Asking for advice is a great action to take when you are stuck, don’t know how to get started, or you need an outside perspective.
Advice won’t solve all of your problems, however. Advice might not even help with your specific problem. The wrong advice can be discouraging, knock you off course, or lead you down the wrong path.
Some questions to help you determine if advice is really what you need:
- Are you asking for an opinion or a fact?
- If you ask for an opinion, try looking for at least 2 other opinions. This can prevent you from being unknowingly stuck in one person’s viewpoint.
- If you are asking for facts, where else can you find them? Is your question something you can Google? Example: “How I Started My Business” is a topic that many successful entrepreneurs have covered. If you go through some of those resources first, you might be able to ask for more targeted advice.

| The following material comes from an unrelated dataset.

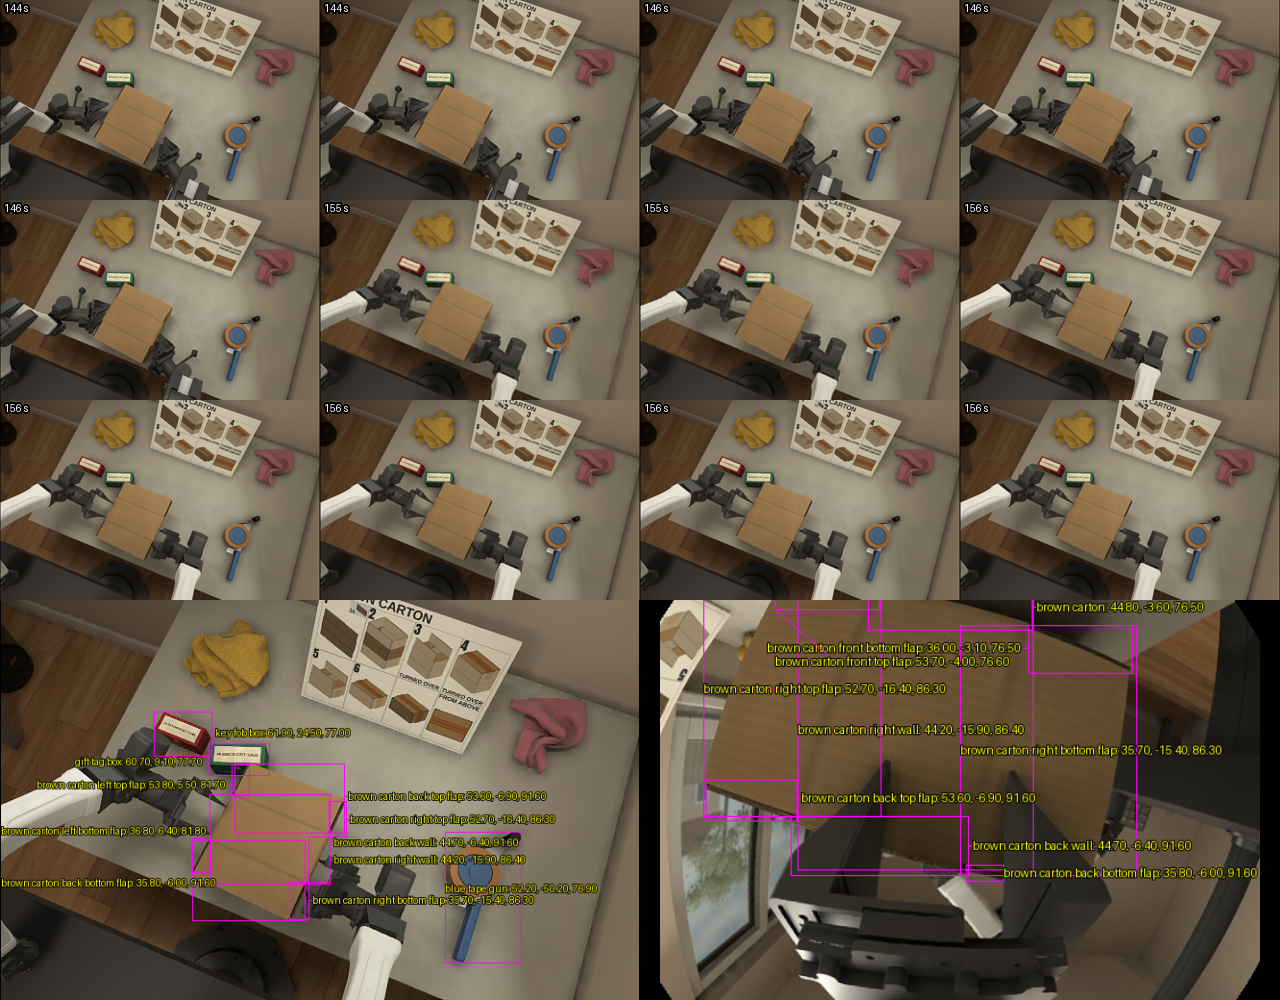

- Are you actually looking for advice, or are you looking for reassurance?
- If you aren’t clear on this, a trusted friend could list cold, hard facts at you when what you really needed was encouragement to take a risk.
- If you ask for how-to advice and they critique the premise, how will that make you feel?
- For example, you ask for advice on starting a business and the advice-giver says it’s a bad business idea in the first place. If that feedback would crush you, maybe wait to ask for advice.
Asking for advice is fine, but know that
you don’t have to pursue your goals the same way as someone else.